Variable circular polarization associated with relativistic ejections from GRS 1915 + 105

Abstract

We report the discovery of variable circularly polarized radio emission associated with relativistic ejections from GRS 1915 + 105, based on observations with the Australia Telescope Compact Array (ATCA) and the Multi-Element Radio-Linked Interferometer Network (MERLIN). Following a radio flare in 2001 January, significant and variable circular polarization, at a fractional level of 0.2–0.4 per cent, was measured with ATCA at four frequencies between 1 and 9 GHz. Following an additional outburst 65 d later in 2001 March, further ATCA observations measured a comparable sign and level of circular polarization at two frequencies. At this second epoch, contemporaneous MERLIN observations directly imaged a relativistic ejection event and allowed us confidently to associate both the circularly and the linearly polarized emission with the relativistic ejecta, allowing a detailed measurement of the full polarization properties in the optically thin phase. The fractional circular polarization spectrum appears to flatten at higher frequencies in 2001 January, when there is strong evidence for multiple components at different optical depths. While we cannot conclusively distinguish between synchrotron or propagation-induced conversion as the origin of the circularly polarized component, we do not consider that coherent or birefringent scintillation mechanisms are likely.

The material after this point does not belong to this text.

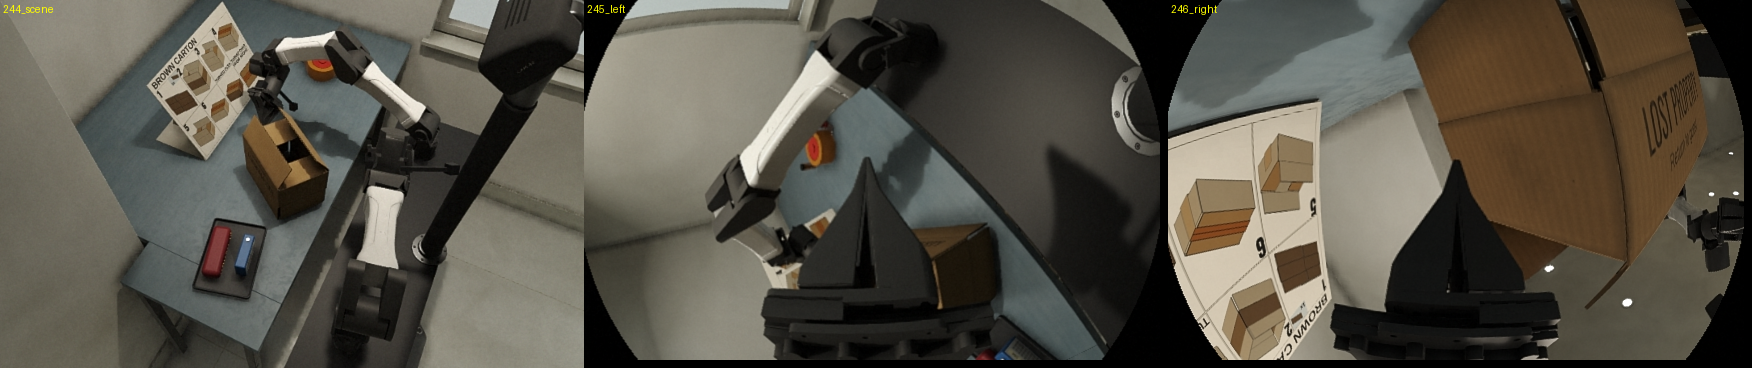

The implication is therefore that the ejections from GRS 1915 + 105 are associated with a significant population of low-energy electrons, with associated consequences for the energetics of relativistic ejection events. We briefly compare the data for SS 433 and GRS 1915 + 105 with those for active galactic nuclei, and note that linear-to-circular polarization ratios 1 at the higher frequencies, illustrating the role of Faraday depolarization. In addition, the 2001 January ATCA observations reveal a linear polarization ‘rotator’ event, probing the (variable) orientation of the magnetic field structure in the outflow.